「わかりあう」とはどういうことか。
ずいぶん前(5月!)に、HOTASさん(@HOTAS10001)と、スペースをやったんですよね。忙しさと心の余裕のなさにかまけてなかなか何もかけていなかったんですけど、ようやく聴き直したので、思うことなど。
「わかりあう」というのが、同じテーマにおいて同じ結論に至ることではかならずしもない、というのが、面白い発見でした。同じテーマにおいて違う結論に至ってもいいんだよね、という、もう一段抽象的なところでコンセンサスに至ってもいい。また、「わかりあう」には、「そういう考え方があるのね!」という発見のニュアンスもあって、それが喜びにつながっているというのも、興味深いポイントでした。

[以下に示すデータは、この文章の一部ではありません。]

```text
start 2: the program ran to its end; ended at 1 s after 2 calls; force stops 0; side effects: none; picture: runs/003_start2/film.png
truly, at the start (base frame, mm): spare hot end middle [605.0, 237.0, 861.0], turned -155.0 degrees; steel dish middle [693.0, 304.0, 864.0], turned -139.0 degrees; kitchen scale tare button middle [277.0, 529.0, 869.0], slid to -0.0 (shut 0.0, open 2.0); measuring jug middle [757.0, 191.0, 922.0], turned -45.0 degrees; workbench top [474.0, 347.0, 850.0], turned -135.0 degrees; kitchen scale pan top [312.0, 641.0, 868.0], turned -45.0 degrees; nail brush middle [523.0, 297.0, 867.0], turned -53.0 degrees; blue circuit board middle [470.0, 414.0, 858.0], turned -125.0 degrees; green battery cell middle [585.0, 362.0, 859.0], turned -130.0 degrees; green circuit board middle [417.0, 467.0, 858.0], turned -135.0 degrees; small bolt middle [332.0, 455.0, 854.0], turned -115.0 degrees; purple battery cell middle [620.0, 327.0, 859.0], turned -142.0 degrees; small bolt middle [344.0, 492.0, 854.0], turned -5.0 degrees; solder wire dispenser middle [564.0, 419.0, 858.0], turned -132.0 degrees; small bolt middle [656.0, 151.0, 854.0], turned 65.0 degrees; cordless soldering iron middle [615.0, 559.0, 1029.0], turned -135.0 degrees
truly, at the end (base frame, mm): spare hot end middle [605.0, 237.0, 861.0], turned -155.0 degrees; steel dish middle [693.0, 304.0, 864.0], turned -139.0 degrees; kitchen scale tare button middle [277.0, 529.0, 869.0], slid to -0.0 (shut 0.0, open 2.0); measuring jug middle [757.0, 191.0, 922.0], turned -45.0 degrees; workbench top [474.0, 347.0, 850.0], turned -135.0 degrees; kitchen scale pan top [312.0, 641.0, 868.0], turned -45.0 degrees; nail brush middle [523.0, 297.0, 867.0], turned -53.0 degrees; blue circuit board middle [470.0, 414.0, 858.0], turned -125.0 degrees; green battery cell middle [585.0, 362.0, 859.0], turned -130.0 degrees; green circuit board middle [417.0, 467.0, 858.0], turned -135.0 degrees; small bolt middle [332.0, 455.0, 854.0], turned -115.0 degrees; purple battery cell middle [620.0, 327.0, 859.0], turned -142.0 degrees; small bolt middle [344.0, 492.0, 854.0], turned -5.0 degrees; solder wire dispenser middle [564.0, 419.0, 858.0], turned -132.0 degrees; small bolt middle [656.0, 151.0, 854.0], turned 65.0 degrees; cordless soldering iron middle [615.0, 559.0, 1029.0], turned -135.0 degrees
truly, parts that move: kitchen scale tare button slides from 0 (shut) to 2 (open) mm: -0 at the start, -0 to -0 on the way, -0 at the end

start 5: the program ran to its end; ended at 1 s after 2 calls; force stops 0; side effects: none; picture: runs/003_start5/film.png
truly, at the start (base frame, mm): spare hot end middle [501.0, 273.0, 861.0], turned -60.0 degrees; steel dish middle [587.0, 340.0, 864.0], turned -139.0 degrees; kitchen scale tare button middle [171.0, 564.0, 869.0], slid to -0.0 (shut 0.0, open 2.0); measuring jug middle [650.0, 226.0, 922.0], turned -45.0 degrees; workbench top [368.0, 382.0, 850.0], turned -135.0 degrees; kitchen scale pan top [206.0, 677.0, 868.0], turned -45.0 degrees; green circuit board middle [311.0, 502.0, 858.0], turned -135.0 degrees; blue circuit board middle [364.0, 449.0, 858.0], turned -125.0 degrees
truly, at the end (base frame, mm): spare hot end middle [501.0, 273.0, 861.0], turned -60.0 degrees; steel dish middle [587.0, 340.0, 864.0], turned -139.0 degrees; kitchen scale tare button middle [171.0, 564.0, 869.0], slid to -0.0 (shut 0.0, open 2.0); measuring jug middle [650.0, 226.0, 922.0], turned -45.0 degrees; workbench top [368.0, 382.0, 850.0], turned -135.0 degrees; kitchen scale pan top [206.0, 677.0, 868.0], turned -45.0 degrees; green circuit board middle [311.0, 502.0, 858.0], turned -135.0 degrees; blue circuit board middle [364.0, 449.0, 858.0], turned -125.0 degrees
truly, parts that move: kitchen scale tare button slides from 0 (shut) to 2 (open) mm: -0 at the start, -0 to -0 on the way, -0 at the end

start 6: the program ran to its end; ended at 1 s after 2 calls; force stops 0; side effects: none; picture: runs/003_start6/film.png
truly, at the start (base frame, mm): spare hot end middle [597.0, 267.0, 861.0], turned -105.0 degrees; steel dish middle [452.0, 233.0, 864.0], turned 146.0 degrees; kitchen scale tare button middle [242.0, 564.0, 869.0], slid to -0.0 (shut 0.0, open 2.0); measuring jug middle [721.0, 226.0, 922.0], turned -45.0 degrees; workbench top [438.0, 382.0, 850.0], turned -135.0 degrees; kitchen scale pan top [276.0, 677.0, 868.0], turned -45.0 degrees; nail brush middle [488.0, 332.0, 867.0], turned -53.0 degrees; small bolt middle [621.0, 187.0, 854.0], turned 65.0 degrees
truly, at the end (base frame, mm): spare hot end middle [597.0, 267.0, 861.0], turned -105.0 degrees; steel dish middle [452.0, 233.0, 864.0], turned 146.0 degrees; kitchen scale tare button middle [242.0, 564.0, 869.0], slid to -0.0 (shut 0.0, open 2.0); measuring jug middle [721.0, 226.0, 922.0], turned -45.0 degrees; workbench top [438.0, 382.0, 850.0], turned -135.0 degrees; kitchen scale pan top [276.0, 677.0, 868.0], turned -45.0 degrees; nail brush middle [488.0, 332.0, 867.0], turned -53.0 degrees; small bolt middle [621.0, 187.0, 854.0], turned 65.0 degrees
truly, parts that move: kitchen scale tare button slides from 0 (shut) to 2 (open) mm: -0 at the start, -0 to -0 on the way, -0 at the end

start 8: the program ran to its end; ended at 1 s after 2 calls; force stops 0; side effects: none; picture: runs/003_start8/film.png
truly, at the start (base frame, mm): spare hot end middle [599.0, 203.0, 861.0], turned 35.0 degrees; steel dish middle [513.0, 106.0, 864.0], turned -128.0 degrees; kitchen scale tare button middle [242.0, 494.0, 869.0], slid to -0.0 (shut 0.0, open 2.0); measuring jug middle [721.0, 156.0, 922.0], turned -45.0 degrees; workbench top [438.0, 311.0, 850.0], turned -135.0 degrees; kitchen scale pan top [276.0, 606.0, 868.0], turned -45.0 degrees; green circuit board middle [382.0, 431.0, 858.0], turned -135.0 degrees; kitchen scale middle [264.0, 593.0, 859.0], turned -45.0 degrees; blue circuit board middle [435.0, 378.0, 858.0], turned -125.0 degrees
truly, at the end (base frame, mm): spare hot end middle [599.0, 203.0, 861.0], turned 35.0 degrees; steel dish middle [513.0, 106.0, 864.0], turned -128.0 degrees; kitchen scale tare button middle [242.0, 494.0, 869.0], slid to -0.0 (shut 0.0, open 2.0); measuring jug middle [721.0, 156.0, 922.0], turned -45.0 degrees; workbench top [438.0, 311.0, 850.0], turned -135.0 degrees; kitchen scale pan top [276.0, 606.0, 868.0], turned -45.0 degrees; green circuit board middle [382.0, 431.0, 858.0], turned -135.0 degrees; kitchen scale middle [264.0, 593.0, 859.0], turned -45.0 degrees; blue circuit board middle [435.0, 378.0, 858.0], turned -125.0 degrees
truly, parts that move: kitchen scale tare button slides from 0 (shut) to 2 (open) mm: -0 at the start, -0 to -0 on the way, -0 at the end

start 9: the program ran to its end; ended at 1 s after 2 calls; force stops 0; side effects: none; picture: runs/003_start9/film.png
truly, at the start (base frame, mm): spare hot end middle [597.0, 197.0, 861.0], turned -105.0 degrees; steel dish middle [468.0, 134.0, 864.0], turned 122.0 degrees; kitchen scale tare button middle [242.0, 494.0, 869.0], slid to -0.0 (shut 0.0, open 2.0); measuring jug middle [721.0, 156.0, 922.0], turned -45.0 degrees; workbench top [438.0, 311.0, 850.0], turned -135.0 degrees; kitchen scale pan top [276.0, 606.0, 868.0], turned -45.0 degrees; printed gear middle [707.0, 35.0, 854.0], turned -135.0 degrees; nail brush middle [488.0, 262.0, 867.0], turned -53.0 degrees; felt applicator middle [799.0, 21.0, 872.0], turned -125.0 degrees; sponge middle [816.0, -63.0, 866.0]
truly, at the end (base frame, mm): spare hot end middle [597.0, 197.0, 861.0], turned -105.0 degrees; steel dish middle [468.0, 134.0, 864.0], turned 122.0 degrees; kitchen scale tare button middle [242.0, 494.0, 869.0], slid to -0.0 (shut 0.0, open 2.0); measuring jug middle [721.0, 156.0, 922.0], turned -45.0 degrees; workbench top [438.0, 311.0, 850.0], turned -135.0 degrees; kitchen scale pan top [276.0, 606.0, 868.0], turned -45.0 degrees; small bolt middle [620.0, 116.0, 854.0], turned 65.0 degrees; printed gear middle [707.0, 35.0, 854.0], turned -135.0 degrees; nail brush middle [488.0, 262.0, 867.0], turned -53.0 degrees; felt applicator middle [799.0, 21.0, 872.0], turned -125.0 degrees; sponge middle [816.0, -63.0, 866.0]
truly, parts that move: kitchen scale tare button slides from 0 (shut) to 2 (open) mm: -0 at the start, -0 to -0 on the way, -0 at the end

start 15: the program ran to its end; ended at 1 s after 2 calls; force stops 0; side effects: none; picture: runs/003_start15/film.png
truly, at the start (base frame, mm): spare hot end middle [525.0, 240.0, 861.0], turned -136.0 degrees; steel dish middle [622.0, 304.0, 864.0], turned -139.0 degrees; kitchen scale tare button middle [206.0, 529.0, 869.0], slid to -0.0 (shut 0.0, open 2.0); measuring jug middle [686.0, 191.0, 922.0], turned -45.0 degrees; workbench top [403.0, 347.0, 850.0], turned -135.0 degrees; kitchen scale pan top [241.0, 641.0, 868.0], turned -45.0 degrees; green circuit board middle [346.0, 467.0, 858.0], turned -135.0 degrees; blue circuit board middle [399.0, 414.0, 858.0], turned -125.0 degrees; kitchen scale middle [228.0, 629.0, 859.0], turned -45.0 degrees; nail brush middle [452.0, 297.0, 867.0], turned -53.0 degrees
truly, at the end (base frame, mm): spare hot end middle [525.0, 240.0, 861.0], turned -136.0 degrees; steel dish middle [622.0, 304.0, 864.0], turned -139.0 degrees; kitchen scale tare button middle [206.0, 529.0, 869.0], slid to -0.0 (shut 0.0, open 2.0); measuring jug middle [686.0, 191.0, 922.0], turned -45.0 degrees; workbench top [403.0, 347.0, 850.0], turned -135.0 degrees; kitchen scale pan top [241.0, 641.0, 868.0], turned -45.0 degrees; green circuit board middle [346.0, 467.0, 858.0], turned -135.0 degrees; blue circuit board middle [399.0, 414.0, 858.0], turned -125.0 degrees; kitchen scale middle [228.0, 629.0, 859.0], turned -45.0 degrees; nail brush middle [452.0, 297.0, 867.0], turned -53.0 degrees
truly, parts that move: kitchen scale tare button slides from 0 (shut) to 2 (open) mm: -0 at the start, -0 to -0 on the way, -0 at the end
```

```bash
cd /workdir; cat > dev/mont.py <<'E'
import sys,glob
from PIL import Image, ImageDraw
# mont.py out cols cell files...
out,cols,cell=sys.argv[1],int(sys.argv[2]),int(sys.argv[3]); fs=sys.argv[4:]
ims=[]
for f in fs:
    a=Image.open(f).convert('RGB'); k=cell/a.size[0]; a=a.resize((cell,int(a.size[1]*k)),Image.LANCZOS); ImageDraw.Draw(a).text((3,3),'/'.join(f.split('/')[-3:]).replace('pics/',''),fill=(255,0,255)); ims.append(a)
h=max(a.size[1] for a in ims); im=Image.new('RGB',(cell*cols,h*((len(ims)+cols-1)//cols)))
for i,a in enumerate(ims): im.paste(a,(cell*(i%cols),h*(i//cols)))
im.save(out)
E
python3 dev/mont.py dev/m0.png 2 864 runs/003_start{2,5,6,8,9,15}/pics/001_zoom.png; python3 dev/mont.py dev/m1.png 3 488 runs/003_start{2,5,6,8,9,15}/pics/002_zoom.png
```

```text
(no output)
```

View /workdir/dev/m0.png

絶対に同じ結論に至らねばならないというのはなかなか窮屈な話です。戦わざるを得なくなったりもします。だから違う結論でいいんだけど、違う結論でよいということについて合意していないと、少なくとも片方が不満を持ったまま終わりかねない。
とはいっても、おそらく、「同じ」ということには仲間意識とかにつながる喜びがあると思われるので、「同じ」を目指さなくていいという合意に至るには、どこか上流までたどれば共通の(あるいは、お互いが許容できる)何かに到れるのだろうという信頼も要るのでしょう。嫌いな相手のいろいろは許容できづらいのが普通であることを考えると、尊敬の感情があったほうが合意には至りやすそうです。尊重とか敬意とか言ってもいいですね。なお、恋愛感情などは、「わかってくれるのが当然」になりがちなのでかえって危険かもしれません。「なんでわかってくれないの!」とかありがち、ではないでしょうか。
「わかってくれるのが当然」でトラブルになる、ということを考えると、同族(たとえば両方Autistic)であるということは、プラスにもマイナスにも働きうるということになりそうです。上流までたどれば共通のなにかに到れるよね、という見通しが持ちやすいという意味ではプラスですし、「同じAutisticを名乗っていながら違う結論を述べるなど許しがたい」という不寛容につながりかねないという意味ではマイナスです。Autistic同士であればその共通点、たとえばAutisticの性質そのもの、については、プラスもマイナスも強まりそうな気がします。
ひょっとしたら、「同じじゃなくていいよね」という合意にあっさり到れるのは、Autistic同士だからかもしれないとふと思ったりしました。定型発達の人よりも、「同じ」ということにかける情熱が少なさそうな気がするんですよね。ひょっとしたら、話の内容と人格を切り離すのも、得意なのかもしれません。同じじゃなくていいのであれば、発見も歓迎しやすいので、対話もさらに楽しいものになる可能性が出てきそうです。
Autistic自体を話題にしていなくても、Autisticがどうこうを意識しているつもりがなくとも、また、バックグラウンドも性格もAutisticとしての性質も全然違っても、Autisticらしい対話にはなっていると思いますし、何かしらの信頼を持って話せるというのはありがたいことです。
また近々、スペースを企画したいと思います。